Queremos levar você leitor desse BLOG, a conhecer os princípios de um bom governo, para que possam discutir racionalizar e leva-los a serem multiplicadores de uma nova esperança contida na mesma que fé que é capaz de mover montanhas.
Uma cidade além de um “bom” nome para ocupar o mais alto cargo do poder executivo do município, requer uma pessoa preparada e humanizada. Este “bonzinho”, sendo financiado por dinheiro que vem de todos os lados, não saberá de que lado sairá o bronze destinado a manutenção da comunidade e o conforto de toda uma sociedade, principalmente no que tarje a situação dos mais pobres.

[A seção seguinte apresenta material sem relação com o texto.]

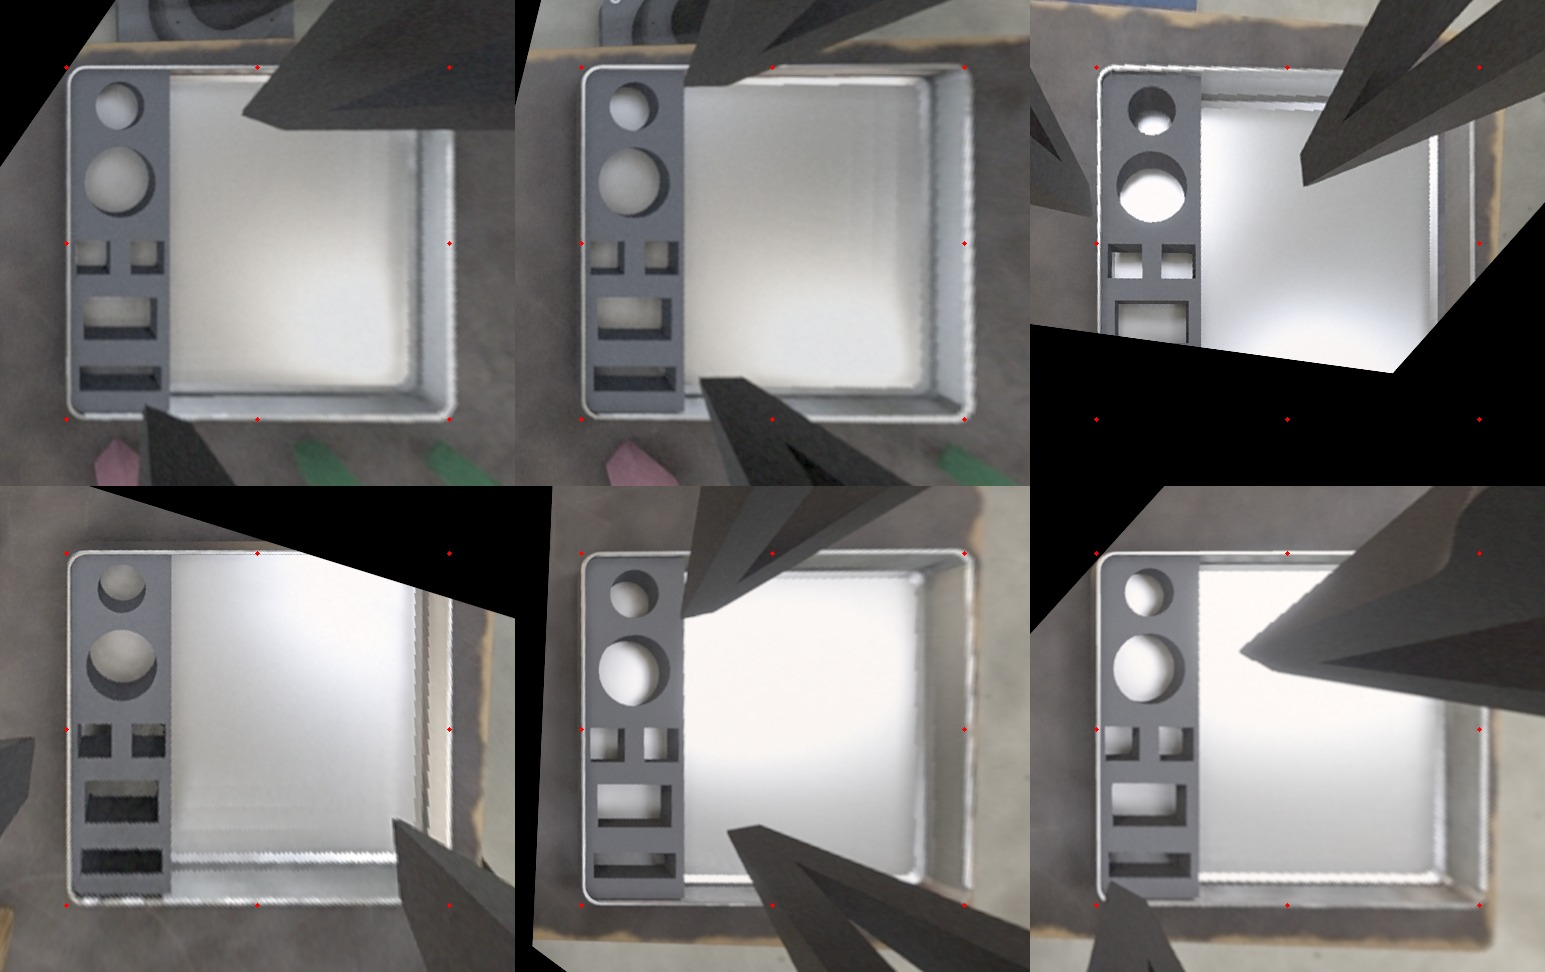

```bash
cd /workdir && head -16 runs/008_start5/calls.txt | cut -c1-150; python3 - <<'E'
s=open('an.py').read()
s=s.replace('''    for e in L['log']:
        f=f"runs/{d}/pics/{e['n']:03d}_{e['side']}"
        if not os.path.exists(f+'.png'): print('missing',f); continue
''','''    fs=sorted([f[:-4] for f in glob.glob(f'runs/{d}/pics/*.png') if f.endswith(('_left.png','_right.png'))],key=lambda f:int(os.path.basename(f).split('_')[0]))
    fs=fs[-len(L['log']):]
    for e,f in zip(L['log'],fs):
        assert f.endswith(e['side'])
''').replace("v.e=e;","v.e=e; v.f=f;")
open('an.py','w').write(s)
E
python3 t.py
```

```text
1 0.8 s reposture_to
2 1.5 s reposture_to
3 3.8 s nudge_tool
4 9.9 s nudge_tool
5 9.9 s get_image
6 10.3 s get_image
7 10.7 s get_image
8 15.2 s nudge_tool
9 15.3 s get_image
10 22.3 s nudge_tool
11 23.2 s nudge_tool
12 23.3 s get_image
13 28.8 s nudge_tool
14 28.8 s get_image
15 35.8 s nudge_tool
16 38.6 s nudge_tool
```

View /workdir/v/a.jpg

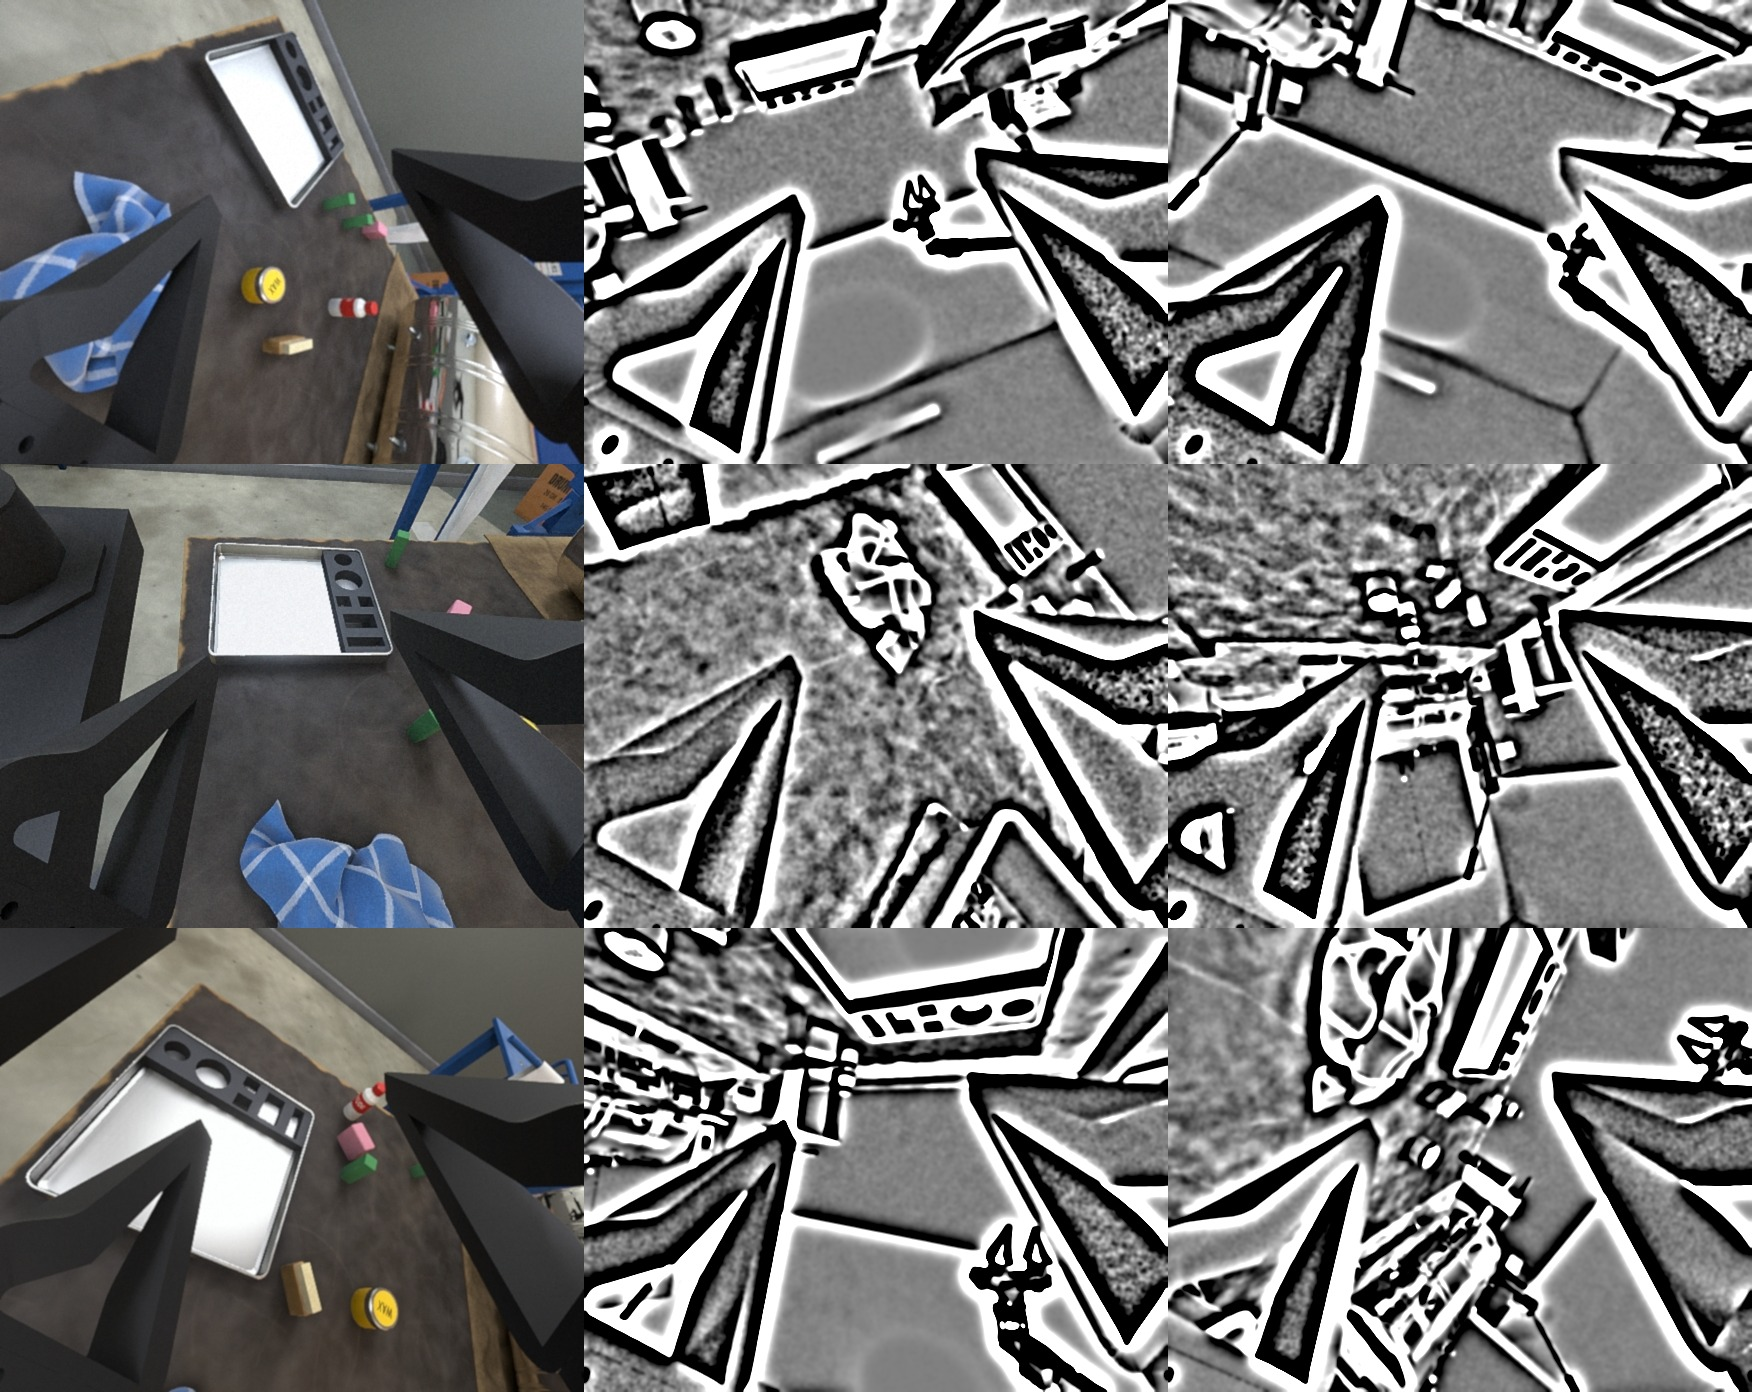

Estes, pobres, desamparados estão sempre em desvantagem ou mesmo em situação de risco. Pessoas em situação de vulnerabilidade mantêm o mesmo comportamento de risco em todas as eleições. Estão sempre abertos a relações desprotegidas com novos e velhos parceiros políticos – mal sabem estas desprivilegiadas pessoas que o vírus da corrupção é extremamente devastador é responsável por altas taxas de morbimortalidade e dizimam milhares de indivíduos em nossa regional.
O escritor humanista Thomas Paine em seu livro, O Senso comum diz:
“A sociedade é produzida pelas nossas necessidades, e o governo, pela nossa maldade; a primeira promove positivamente a nossa felicidade, unindo as nossas afeições, enquanto o segundo o faz negativamente, refreando nossos vícios. A primeira encoraja o intercâmbio, o segundo cria distinções. A primeira é uma patrocinadora, o segundo, punitivo.”
Diz ainda:
“A sociedade em qualquer estado, é uma benção, enquanto o governo, mesmo no seu melhor estado, não é mais que um mal necessário; e em seu pior estado é um mal intolerável.
Nós fornecemos ao governo, os meios pelos quais nos fazem sofrer. Retornemos a Paine:
“Se os impulsos da consciência fossem obedecidos clara, uniforme e irresistivelmente, ninguém precisaria de outro legislador; mas, como não é o caso, os homens vêem-se obrigados a ceder uma parte de sua propriedade, a fim de providenciar meios para proteger o resto; e são levados a proceder assim, levados pela mesma prudência que, em qualquer outro caso, aconselha-nos a, dentre dois males, escolher o menor.”
Reflita o texto, trançando paralelos em nossa comunidade. Qual a real necessidade de vivermos neste cativeiro político? O que realmente temos de bom depois da política? A nossa vida no dia-a-dia é tranquila?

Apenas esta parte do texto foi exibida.